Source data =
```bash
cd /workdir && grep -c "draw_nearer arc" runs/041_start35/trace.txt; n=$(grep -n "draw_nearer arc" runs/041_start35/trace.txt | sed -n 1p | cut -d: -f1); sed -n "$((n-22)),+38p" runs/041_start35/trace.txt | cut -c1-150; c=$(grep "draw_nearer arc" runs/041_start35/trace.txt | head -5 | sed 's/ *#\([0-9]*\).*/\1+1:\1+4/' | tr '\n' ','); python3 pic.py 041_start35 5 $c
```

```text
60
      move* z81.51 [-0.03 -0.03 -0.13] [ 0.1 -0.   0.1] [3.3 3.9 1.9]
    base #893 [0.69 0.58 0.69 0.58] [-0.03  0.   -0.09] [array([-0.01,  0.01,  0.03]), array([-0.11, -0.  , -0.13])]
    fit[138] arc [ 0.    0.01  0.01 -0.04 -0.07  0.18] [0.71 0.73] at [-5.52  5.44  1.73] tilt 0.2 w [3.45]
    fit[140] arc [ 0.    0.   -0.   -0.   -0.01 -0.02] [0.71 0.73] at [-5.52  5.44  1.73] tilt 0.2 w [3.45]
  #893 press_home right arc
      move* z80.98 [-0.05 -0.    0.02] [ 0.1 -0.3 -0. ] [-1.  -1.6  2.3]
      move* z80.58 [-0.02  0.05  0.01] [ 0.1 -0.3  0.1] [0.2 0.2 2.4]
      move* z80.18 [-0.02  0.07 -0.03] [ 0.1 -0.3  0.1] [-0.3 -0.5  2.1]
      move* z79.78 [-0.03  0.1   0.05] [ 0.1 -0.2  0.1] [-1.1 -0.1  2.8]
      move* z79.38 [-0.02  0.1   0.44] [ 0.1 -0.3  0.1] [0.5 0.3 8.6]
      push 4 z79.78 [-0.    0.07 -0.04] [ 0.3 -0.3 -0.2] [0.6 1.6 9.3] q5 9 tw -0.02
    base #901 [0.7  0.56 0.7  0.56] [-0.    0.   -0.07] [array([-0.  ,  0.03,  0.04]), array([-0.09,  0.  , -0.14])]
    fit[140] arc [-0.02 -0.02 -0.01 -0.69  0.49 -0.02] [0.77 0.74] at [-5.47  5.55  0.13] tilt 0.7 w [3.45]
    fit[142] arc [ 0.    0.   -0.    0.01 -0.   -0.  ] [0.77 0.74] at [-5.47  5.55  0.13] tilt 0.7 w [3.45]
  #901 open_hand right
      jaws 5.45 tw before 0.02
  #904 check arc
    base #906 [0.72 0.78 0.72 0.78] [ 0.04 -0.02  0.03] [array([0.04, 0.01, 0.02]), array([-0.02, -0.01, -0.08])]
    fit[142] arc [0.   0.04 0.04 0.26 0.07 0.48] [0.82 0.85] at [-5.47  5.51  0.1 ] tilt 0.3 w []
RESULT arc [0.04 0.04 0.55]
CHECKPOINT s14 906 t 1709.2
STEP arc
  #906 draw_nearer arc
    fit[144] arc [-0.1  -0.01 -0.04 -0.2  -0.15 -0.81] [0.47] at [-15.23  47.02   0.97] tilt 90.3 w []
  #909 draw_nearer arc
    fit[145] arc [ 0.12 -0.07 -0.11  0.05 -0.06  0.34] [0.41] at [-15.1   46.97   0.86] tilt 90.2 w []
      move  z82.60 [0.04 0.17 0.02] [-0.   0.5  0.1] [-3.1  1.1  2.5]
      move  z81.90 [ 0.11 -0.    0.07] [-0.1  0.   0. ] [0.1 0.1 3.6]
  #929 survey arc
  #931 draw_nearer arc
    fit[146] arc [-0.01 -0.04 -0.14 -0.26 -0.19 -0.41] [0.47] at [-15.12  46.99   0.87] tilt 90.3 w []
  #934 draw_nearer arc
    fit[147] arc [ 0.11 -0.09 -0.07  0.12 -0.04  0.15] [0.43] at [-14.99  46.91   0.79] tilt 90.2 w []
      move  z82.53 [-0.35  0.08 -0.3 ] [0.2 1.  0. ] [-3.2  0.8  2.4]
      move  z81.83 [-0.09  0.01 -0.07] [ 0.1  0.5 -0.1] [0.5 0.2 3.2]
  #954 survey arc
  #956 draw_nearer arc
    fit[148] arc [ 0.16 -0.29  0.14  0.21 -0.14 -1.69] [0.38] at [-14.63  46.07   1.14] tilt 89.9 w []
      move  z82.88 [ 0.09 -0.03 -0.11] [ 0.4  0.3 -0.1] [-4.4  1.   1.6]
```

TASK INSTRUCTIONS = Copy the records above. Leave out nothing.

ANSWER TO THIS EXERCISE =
```bash
cd /workdir && grep -c "draw_nearer arc" runs/041_start35/trace.txt; n=$(grep -n "draw_nearer arc" runs/041_start35/trace.txt | sed -n 1p | cut -d: -f1); sed -n "$((n-22)),+38p" runs/041_start35/trace.txt | cut -c1-150; c=$(grep "draw_nearer arc" runs/041_start35/trace.txt | head -5 | sed 's/ *#\([0-9]*\).*/\1+1:\1+4/' | tr '\n' ','); python3 pic.py 041_start35 5 $c
```

```text
60
      move* z81.51 [-0.03 -0.03 -0.13] [ 0.1 -0.   0.1] [3.3 3.9 1.9]
    base #893 [0.69 0.58 0.69 0.58] [-0.03  0.   -0.09] [array([-0.01,  0.01,  0.03]), array([-0.11, -0.  , -0.13])]
    fit[138] arc [ 0.    0.01  0.01 -0.04 -0.07  0.18] [0.71 0.73] at [-5.52  5.44  1.73] tilt 0.2 w [3.45]
    fit[140] arc [ 0.    0.   -0.   -0.   -0.01 -0.02] [0.71 0.73] at [-5.52  5.44  1.73] tilt 0.2 w [3.45]
  #893 press_home right arc
      move* z80.98 [-0.05 -0.    0.02] [ 0.1 -0.3 -0. ] [-1.  -1.6  2.3]
      move* z80.58 [-0.02  0.05  0.01] [ 0.1 -0.3  0.1] [0.2 0.2 2.4]
      move* z80.18 [-0.02  0.07 -0.03] [ 0.1 -0.3  0.1] [-0.3 -0.5  2.1]
      move* z79.78 [-0.03  0.1   0.05] [ 0.1 -0.2  0.1] [-1.1 -0.1  2.8]
      move* z79.38 [-0.02  0.1   0.44] [ 0.1 -0.3  0.1] [0.5 0.3 8.6]
      push 4 z79.78 [-0.    0.07 -0.04] [ 0.3 -0.3 -0.2] [0.6 1.6 9.3] q5 9 tw -0.02
    base #901 [0.7  0.56 0.7  0.56] [-0.    0.   -0.07] [array([-0.  ,  0.03,  0.04]), array([-0.09,  0.  , -0.14])]
    fit[140] arc [-0.02 -0.02 -0.01 -0.69  0.49 -0.02] [0.77 0.74] at [-5.47  5.55  0.13] tilt 0.7 w [3.45]
    fit[142] arc [ 0.    0.   -0.    0.01 -0.   -0.  ] [0.77 0.74] at [-5.47  5.55  0.13] tilt 0.7 w [3.45]
  #901 open_hand right
      jaws 5.45 tw before 0.02
  #904 check arc
    base #906 [0.72 0.78 0.72 0.78] [ 0.04 -0.02  0.03] [array([0.04, 0.01, 0.02]), array([-0.02, -0.01, -0.08])]
    fit[142] arc [0.   0.04 0.04 0.26 0.07 0.48] [0.82 0.85] at [-5.47  5.51  0.1 ] tilt 0.3 w []
RESULT arc [0.04 0.04 0.55]
CHECKPOINT s14 906 t 1709.2
STEP arc
  #906 draw_nearer arc
    fit[144] arc [-0.1  -0.01 -0.04 -0.2  -0.15 -0.81] [0.47] at [-15.23  47.02   0.97] tilt 90.3 w []
  #909 draw_nearer arc
    fit[145] arc [ 0.12 -0.07 -0.11  0.05 -0.06  0.34] [0.41] at [-15.1   46.97   0.86] tilt 90.2 w []
      move  z82.60 [0.04 0.17 0.02] [-0.   0.5  0.1] [-3.1  1.1  2.5]
      move  z81.90 [ 0.11 -0.    0.07] [-0.1  0.   0. ] [0.1 0.1 3.6]
  #929 survey arc
  #931 draw_nearer arc
    fit[146] arc [-0.01 -0.04 -0.14 -0.26 -0.19 -0.41] [0.47] at [-15.12  46.99   0.87] tilt 90.3 w []
  #934 draw_nearer arc
    fit[147] arc [ 0.11 -0.09 -0.07  0.12 -0.04  0.15] [0.43] at [-14.99  46.91   0.79] tilt 90.2 w []
      move  z82.53 [-0.35  0.08 -0.3 ] [0.2 1.  0. ] [-3.2  0.8  2.4]
      move  z81.83 [-0.09  0.01 -0.07] [ 0.1  0.5 -0.1] [0.5 0.2 3.2]
  #954 survey arc
  #956 draw_nearer arc
    fit[148] arc [ 0.16 -0.29  0.14  0.21 -0.14 -1.69] [0.38] at [-14.63  46.07   1.14] tilt 89.9 w []
      move  z82.88 [ 0.09 -0.03 -0.11] [ 0.4  0.3 -0.1] [-4.4  1.   1.6]
```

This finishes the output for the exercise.